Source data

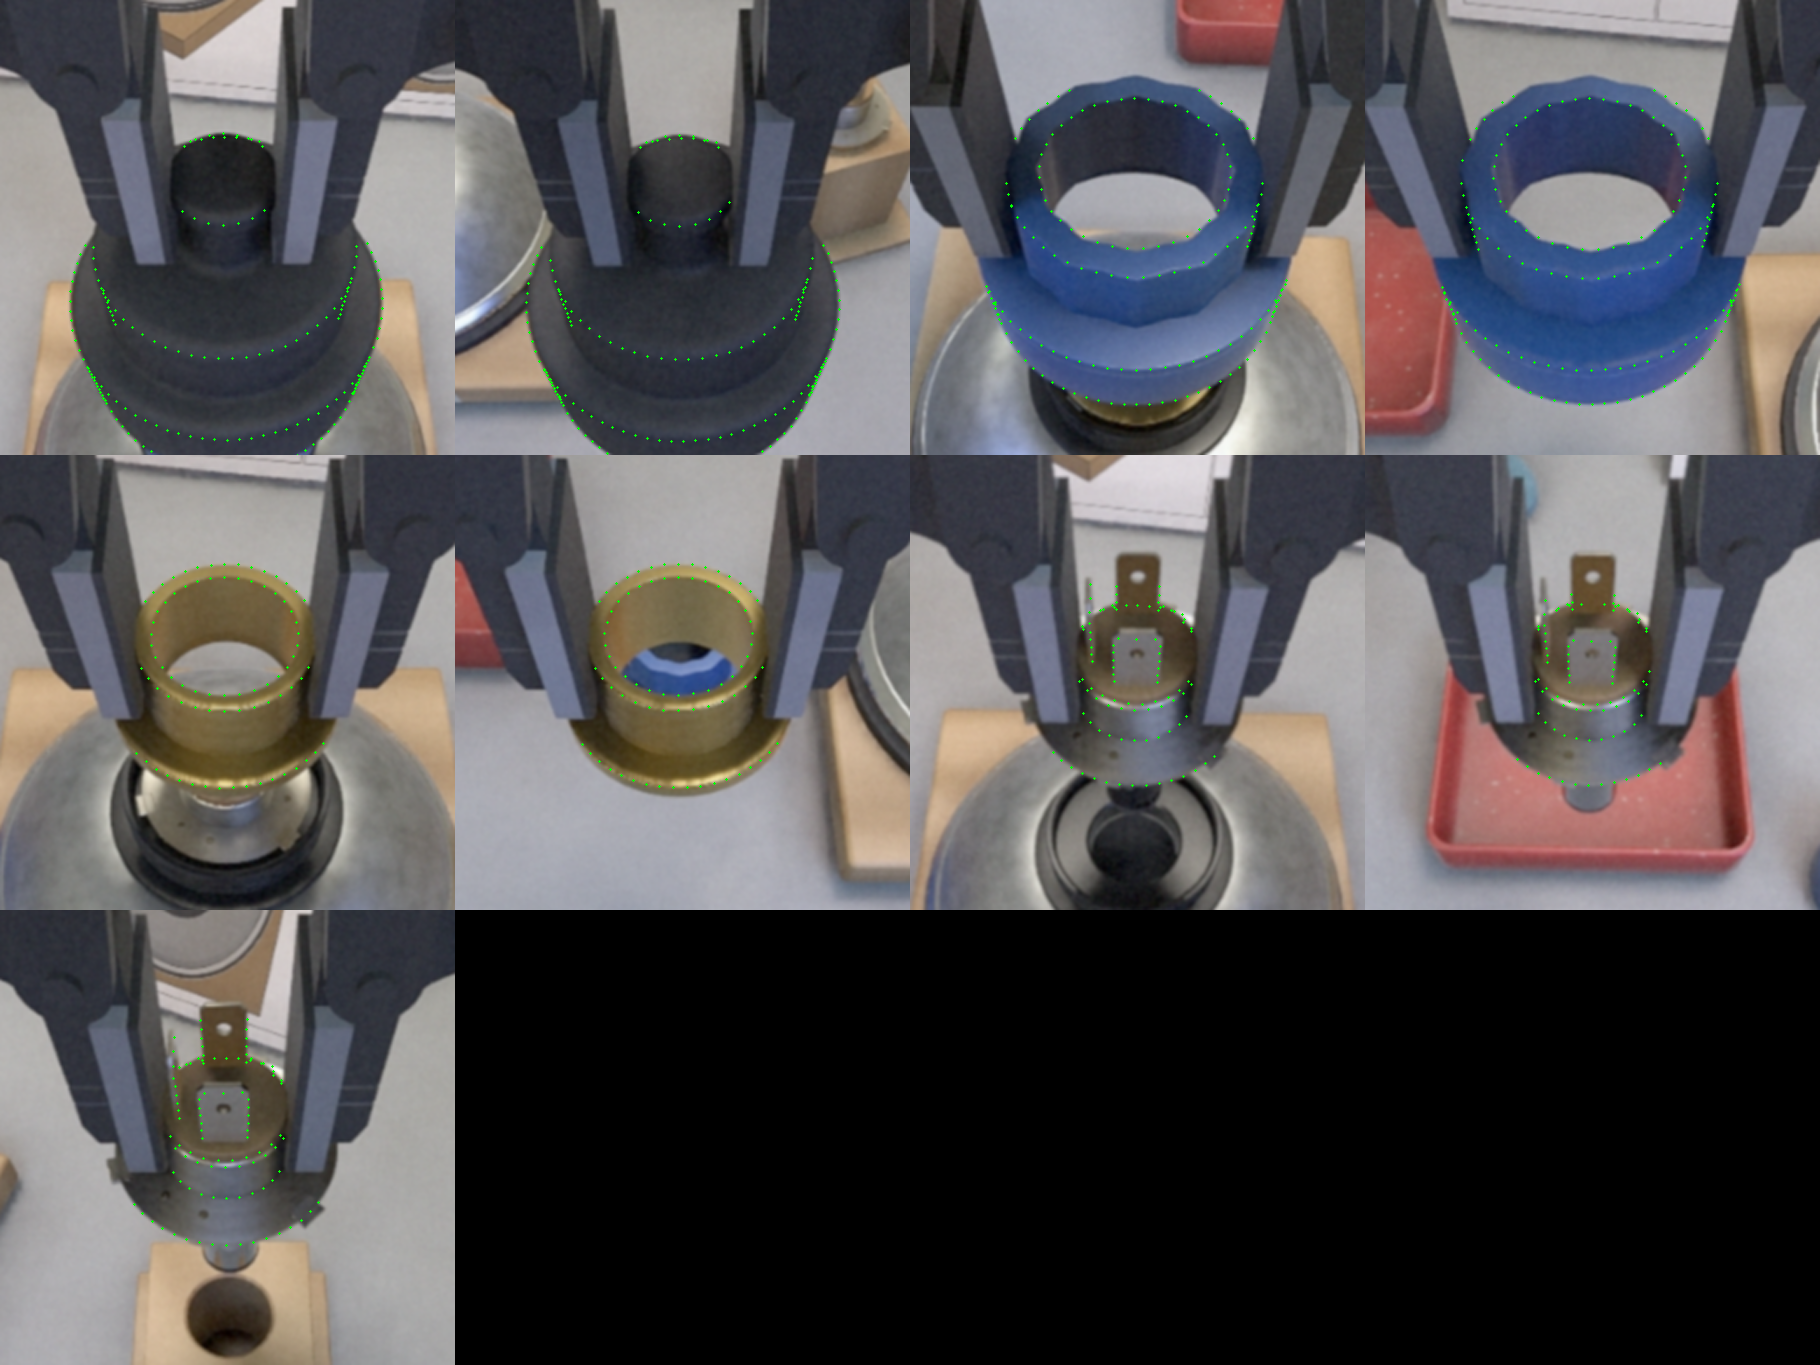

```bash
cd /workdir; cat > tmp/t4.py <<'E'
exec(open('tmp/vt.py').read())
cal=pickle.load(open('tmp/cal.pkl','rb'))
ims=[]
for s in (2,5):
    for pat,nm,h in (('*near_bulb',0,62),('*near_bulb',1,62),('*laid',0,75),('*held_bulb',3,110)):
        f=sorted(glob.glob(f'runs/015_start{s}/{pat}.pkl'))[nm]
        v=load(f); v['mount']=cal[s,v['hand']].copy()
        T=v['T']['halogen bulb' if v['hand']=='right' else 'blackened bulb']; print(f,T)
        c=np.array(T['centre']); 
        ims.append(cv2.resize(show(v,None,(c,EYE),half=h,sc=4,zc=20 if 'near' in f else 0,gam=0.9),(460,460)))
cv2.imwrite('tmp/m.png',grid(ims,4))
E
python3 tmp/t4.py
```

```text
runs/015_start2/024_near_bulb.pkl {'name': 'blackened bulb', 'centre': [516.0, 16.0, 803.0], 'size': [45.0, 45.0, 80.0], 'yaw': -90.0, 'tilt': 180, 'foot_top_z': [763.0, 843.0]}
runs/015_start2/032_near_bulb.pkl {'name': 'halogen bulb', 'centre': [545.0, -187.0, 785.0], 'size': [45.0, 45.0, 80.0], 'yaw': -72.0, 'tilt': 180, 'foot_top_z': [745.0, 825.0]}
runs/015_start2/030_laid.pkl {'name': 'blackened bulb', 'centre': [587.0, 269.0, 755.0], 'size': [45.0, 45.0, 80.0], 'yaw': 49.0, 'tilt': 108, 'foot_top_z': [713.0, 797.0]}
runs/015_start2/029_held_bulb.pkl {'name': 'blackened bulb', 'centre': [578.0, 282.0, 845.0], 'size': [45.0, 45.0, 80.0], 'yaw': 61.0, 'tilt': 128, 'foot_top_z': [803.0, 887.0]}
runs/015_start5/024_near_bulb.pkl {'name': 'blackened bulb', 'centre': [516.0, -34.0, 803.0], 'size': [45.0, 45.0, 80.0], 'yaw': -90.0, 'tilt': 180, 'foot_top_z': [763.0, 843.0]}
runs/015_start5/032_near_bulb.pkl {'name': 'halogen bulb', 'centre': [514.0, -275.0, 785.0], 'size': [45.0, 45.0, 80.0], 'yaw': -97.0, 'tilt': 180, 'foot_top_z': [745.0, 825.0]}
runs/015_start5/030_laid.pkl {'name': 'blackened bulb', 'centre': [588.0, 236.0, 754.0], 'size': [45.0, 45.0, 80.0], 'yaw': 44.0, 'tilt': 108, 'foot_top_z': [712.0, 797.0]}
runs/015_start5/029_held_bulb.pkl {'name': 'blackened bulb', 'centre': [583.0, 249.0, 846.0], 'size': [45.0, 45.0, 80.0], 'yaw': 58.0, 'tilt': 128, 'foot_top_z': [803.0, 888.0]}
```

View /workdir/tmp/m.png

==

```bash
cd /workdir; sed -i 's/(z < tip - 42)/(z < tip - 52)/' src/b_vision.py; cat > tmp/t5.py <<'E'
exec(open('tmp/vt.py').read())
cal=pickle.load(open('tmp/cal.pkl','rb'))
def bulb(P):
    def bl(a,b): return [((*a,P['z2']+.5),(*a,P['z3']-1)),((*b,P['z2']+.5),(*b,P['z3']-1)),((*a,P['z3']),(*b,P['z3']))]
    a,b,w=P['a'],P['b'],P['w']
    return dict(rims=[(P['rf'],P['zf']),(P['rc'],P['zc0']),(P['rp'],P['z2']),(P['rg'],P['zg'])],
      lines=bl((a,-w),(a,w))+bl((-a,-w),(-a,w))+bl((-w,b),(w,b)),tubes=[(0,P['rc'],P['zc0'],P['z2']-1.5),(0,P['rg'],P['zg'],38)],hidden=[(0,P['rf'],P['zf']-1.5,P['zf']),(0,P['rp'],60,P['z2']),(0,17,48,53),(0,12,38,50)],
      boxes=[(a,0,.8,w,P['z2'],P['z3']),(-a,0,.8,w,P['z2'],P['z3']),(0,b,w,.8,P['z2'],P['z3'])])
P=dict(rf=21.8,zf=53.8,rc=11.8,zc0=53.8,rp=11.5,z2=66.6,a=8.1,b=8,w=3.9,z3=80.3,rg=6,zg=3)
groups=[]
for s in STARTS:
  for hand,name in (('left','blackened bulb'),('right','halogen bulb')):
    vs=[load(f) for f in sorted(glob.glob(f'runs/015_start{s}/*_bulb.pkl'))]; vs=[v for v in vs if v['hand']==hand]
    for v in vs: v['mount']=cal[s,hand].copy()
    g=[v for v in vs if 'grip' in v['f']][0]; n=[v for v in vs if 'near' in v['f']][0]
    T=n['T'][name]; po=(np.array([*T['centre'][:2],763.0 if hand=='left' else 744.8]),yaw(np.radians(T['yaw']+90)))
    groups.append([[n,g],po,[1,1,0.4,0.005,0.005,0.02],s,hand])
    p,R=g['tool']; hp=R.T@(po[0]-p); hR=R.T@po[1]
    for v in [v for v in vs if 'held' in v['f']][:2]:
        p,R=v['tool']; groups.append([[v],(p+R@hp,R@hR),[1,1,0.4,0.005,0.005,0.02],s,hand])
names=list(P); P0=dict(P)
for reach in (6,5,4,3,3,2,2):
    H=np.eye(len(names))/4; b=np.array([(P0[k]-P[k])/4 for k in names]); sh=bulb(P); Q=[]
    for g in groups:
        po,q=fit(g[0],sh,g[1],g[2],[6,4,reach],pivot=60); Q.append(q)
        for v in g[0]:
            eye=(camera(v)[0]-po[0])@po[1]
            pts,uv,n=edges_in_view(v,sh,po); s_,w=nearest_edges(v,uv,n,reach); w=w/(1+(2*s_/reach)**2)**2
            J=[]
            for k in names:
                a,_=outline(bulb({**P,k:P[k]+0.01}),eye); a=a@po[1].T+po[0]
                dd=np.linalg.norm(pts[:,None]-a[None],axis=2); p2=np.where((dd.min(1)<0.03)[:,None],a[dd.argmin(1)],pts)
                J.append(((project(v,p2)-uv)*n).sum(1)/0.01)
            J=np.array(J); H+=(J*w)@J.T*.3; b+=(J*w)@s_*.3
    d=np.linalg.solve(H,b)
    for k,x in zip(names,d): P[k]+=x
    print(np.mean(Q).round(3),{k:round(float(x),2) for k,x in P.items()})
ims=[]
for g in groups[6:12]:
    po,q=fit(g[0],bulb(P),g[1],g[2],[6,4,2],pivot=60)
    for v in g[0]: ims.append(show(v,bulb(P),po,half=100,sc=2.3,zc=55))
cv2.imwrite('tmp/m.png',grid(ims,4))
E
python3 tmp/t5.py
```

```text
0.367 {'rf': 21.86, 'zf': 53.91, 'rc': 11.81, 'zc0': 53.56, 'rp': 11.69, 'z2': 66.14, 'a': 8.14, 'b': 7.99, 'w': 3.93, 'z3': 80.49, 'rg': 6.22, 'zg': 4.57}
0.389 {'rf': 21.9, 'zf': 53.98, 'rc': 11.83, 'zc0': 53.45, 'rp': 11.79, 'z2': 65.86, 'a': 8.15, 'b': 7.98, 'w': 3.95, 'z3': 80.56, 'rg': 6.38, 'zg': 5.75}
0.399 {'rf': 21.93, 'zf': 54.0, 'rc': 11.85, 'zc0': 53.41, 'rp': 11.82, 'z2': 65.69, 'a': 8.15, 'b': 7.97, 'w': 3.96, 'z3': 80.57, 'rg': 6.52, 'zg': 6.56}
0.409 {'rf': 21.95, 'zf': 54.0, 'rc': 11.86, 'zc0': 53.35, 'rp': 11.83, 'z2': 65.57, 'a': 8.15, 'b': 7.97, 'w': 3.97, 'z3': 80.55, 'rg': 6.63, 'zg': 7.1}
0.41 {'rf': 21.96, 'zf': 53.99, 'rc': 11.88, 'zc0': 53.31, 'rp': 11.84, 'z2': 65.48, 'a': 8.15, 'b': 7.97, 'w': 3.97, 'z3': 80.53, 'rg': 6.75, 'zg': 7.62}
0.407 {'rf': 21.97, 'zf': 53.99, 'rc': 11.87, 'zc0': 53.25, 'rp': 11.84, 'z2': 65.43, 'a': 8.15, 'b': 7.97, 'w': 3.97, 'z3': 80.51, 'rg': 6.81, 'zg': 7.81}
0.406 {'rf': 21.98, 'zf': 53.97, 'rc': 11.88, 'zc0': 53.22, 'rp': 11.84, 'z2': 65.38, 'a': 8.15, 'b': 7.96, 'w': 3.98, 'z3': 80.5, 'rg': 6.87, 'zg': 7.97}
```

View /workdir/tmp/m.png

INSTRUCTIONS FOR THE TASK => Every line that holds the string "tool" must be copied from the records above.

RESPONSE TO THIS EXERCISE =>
    p,R=g['tool']; hp=R.T@(po[0]-p); hR=R.T@po[1]
        p,R=v['tool']; groups.append([[v],(p+R@hp,R@hR),[1,1,0.4,0.005,0.005,0.02],s,hand])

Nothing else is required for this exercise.